Ian Clarke <ian at freenetproject.org> writes:

> One thing that was somewhat shocking is that they are actually using 
> Freenet 0.3, when I asked them why they answered that the main problem 
> with 0.4 was that we keep obsoleting previous versions which makes it 
> unsuitable for their use at this time.  This is a shame as 0.4 contains 
> a number of important security improvements over 0.3.

Is any larger group besides them using 0.3 still? If that's not the
case, they could just as well capitalise on build 490, or whatever.
They will always be compatible amongst themselves.

Of course, any "security in numbers" is lost.

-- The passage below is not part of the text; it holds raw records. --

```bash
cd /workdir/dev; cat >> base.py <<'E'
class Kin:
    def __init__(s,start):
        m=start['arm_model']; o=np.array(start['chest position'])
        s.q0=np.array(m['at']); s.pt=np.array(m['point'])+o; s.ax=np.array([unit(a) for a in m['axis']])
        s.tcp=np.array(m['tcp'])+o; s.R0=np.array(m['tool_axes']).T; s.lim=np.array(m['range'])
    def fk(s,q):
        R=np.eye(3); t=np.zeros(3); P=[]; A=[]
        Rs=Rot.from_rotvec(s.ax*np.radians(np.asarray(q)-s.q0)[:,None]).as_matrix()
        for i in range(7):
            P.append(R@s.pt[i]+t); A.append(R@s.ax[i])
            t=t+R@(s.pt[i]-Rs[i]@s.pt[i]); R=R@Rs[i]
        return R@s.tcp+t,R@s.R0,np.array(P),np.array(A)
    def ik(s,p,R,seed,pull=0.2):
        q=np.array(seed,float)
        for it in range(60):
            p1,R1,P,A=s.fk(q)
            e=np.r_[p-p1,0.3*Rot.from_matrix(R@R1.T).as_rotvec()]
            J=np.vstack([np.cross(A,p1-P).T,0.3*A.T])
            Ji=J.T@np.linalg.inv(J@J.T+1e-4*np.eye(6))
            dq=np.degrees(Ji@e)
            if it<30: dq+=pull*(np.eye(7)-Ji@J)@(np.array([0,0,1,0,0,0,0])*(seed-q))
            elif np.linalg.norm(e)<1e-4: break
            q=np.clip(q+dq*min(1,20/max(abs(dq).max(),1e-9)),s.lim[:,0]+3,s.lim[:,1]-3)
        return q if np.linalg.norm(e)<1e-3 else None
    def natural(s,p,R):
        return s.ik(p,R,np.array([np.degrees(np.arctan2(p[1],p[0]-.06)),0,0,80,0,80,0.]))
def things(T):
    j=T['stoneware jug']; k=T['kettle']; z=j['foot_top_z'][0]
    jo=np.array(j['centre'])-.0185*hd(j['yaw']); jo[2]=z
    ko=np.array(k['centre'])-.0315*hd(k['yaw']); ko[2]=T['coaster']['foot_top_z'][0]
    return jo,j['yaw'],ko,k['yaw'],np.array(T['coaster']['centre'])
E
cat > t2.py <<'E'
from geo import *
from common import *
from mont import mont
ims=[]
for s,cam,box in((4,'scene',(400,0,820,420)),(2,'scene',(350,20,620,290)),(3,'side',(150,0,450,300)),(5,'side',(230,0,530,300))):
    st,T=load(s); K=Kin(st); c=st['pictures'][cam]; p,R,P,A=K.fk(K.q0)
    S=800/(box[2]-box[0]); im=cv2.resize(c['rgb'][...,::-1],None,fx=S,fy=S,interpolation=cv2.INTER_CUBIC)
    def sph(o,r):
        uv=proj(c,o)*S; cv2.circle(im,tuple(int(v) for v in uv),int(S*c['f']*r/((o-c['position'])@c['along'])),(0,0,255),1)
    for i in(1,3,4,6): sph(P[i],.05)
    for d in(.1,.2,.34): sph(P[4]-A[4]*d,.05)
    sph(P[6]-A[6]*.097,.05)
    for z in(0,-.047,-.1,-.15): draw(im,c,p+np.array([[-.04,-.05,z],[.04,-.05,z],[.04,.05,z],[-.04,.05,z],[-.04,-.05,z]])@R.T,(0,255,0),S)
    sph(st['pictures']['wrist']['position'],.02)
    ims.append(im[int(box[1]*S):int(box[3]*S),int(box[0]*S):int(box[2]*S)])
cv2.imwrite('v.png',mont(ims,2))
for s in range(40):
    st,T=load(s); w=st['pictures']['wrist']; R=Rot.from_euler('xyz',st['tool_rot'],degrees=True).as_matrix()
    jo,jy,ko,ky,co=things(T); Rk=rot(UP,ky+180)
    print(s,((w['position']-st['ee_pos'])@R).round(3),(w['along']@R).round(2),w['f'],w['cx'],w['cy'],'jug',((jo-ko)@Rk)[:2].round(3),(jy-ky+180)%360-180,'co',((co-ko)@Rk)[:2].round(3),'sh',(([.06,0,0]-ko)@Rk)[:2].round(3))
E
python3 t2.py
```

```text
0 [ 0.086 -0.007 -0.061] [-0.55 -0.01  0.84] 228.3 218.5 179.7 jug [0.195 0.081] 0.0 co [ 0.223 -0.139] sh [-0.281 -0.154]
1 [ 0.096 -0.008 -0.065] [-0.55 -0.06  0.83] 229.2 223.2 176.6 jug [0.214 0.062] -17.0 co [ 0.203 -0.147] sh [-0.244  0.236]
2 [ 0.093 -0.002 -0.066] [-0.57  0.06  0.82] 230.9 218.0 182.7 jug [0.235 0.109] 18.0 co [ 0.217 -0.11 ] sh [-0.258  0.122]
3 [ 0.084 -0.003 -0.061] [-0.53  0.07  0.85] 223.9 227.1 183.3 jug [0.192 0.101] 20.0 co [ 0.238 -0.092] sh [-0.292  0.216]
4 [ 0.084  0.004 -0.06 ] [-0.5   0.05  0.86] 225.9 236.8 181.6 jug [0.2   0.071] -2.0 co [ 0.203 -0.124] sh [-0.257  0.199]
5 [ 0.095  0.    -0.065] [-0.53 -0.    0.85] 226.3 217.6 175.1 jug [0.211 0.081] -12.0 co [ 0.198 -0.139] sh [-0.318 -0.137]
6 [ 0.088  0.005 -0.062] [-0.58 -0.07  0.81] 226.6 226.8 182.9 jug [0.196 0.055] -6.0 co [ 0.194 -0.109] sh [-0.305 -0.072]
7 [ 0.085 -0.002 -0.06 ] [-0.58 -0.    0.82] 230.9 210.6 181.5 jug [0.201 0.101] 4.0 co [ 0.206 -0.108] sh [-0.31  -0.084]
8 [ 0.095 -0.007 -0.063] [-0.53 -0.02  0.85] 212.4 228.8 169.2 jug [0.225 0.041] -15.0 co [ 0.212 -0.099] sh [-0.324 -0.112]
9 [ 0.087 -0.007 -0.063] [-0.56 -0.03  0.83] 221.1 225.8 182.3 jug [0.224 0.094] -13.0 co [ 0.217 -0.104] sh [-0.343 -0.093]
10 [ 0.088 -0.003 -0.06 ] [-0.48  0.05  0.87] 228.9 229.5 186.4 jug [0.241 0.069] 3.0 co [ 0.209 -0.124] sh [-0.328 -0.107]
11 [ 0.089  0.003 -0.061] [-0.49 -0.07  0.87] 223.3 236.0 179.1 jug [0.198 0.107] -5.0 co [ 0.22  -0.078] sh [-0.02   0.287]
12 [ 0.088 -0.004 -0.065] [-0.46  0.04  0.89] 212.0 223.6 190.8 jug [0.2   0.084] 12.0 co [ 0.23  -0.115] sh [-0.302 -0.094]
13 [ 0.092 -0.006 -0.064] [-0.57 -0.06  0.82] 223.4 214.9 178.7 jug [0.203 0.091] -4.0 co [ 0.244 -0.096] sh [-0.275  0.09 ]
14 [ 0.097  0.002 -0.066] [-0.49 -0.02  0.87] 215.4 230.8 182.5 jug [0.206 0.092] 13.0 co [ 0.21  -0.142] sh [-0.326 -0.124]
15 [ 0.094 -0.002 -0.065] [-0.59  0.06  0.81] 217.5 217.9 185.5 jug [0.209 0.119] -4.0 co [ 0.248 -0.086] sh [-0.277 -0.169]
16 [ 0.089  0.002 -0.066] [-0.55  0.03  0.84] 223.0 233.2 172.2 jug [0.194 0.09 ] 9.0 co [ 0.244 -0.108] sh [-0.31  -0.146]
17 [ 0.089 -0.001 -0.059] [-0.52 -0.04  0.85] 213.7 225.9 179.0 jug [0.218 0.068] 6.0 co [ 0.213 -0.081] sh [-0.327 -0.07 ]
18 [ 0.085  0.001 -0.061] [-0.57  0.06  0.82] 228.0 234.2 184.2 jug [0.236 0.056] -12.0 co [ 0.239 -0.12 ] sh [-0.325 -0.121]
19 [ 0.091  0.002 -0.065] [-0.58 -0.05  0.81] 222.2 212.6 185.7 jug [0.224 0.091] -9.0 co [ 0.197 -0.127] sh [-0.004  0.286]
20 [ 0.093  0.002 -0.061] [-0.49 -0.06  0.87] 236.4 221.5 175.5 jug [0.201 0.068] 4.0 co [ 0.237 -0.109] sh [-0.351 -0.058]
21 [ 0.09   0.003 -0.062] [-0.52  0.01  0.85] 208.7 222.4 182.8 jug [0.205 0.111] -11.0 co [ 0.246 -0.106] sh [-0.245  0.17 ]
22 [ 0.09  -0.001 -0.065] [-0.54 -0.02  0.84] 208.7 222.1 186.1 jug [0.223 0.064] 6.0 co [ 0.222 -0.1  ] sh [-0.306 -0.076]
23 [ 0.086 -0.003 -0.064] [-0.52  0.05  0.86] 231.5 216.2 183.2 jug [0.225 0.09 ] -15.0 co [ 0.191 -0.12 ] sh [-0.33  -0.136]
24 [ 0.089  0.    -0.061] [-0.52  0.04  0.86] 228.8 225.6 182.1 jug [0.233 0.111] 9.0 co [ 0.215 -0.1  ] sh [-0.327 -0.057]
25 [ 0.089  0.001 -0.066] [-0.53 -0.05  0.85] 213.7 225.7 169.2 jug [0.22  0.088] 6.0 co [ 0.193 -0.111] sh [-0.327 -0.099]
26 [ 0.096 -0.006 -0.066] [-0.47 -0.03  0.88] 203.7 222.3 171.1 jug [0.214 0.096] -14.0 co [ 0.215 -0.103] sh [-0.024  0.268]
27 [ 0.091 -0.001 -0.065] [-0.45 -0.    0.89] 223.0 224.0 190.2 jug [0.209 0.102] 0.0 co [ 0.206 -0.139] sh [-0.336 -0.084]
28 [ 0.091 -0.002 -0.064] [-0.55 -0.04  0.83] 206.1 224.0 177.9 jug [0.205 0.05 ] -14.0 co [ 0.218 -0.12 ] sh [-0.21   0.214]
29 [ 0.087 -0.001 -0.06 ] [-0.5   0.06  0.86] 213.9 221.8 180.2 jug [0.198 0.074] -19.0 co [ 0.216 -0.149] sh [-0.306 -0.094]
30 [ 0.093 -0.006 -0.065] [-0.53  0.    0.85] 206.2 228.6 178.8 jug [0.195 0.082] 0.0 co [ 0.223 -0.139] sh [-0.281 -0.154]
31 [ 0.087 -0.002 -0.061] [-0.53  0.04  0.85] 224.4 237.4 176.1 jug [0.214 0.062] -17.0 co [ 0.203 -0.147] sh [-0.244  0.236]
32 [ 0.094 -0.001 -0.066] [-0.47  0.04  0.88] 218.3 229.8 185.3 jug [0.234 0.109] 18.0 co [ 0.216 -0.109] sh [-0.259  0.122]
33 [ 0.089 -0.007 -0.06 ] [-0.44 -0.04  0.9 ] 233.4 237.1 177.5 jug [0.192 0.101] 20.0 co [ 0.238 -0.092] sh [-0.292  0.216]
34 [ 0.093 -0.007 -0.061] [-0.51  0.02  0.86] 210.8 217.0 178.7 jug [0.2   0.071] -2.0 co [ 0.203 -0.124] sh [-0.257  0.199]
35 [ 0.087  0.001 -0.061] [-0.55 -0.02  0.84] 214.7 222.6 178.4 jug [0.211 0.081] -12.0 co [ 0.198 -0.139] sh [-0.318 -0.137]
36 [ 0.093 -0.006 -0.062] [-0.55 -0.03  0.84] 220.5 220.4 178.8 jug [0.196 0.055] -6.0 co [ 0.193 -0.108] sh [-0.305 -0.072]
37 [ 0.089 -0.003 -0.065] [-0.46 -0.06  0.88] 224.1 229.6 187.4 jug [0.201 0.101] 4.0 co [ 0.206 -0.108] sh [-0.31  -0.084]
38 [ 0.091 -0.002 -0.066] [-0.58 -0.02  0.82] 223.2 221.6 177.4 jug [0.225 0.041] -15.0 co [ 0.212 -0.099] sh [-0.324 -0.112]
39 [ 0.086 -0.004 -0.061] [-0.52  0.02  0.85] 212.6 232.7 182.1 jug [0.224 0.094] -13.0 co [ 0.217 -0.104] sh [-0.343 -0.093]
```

> Thus, I think we really need to consider seriously whether we can give 
> our user base some assurances as to how frequently we will increase the 
> last permitted build setting.  It seems that given Freenet is working 
> relatively well right now (at least, better than 0.3) we might be 
> getting close.  I would further argue that when we do this we should 
> call it 0.5 - we have procrastinated long enough.

I don't believe you want to stifle development, so I guess an unstable
branch is still needed. And for the evolutionary manner that most
changes seem to take place in, this branch requires a large enough
user base.

So what's the plan? Induce the majority to stay with 0.5, and
encourage enough to support 0.5 and 0.6 simultanously, so that the
latter can be tested suitably well? What will be done to make this
work better than the problematic 0.3/0.4 transition?

I think it is imperative to provide a stable/unstable bundle that
contained both versions of fred, and tools to insert content into
both. This way the stable network could be kept alive while the
unstable one gets enough exercise to prove its merits.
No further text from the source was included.